Posted: 06 Oct 2012 12:38 PM PDT

Deep emotions can be difficult to deal with. 

But I have good news for you. 

Even the worst emotions aren't you, and they aren't yours.

They are experiences that make us stronger, more open more compassionate and more loving.

If we can embrace them we can embrace anything.

Several years ago my son and I were fishing in Northern Wisconsin.

We were trolling by one of our favorite spots and I had a strike.

I pride myself on being able to tell if I have hooked the bottom, a tree or branch, or have a fish.

This time felt different, it wasn't a snag but didn't feel like a fish either. It seemed to be fighting and whatever it was it was really big.

It took over five minutes of fairly heavy struggle and winding before I caught a glance of my catch. It was a snapping turtle perhaps fifteen inches in diameter. It had taken my minnow and was hooked.

My light spinning rod bent as it never had before. I was not used to landing anything this big or this heavy.

I had to pay close attention. I had to keep the line tight and above all I had to use every skill I had learned over years of fishing not to lose this turtle.
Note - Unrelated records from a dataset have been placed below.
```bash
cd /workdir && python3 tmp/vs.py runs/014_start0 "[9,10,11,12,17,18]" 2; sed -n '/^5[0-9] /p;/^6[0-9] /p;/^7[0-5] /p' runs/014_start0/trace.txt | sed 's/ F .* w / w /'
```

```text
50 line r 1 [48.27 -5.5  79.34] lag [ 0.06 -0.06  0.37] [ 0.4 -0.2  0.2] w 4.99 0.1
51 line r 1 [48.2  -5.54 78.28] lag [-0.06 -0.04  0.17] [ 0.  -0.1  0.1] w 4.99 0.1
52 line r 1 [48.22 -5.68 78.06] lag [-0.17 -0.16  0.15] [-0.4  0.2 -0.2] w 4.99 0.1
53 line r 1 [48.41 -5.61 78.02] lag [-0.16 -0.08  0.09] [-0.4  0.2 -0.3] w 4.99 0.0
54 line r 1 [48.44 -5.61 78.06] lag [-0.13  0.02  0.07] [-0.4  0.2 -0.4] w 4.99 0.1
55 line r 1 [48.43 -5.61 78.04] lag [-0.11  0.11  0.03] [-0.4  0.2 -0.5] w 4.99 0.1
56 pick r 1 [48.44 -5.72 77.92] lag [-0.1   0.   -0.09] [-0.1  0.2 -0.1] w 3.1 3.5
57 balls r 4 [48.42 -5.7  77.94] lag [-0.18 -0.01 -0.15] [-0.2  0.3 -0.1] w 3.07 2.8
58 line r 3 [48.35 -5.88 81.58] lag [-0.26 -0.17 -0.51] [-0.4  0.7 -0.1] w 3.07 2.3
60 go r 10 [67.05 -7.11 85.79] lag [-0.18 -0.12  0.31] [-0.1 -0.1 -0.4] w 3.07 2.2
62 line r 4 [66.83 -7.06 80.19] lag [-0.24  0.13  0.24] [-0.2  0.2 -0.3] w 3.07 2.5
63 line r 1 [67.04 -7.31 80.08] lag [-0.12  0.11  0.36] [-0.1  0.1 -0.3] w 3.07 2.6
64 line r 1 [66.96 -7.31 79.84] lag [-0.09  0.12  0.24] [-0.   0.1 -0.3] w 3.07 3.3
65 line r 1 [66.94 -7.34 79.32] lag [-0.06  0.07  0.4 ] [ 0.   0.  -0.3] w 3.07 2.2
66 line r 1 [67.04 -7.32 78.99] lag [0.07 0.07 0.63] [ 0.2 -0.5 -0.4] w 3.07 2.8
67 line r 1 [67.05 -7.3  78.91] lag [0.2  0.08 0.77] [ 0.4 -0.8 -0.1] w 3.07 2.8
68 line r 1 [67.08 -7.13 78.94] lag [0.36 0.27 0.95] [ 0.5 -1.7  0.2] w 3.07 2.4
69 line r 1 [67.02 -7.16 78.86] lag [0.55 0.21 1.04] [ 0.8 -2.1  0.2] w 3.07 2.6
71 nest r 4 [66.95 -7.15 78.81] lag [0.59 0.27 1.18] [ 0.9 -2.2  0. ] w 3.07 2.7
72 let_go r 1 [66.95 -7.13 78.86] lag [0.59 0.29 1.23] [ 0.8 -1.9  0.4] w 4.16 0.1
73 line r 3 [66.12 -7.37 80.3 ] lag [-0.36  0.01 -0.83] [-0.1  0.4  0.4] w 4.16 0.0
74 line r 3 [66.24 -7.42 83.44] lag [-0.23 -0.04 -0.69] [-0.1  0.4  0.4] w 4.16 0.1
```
I didn't want the turtle. I wanted to land it and let it go. I wanted to unhook it safely and send it on its way.

I wanted to be able to deal with something much more difficult than a fish and I wanted my son and me to have the story of the day we caught the big turtle.

Our net wasn't really up to the task but we managed it. We worked together and landed the huge snapper into the boat with great fanfare and excitement.

We let this old terrapin loose on the shore by our cottage. He swam deep and fast to his freedom as we watched and talked about our adventure.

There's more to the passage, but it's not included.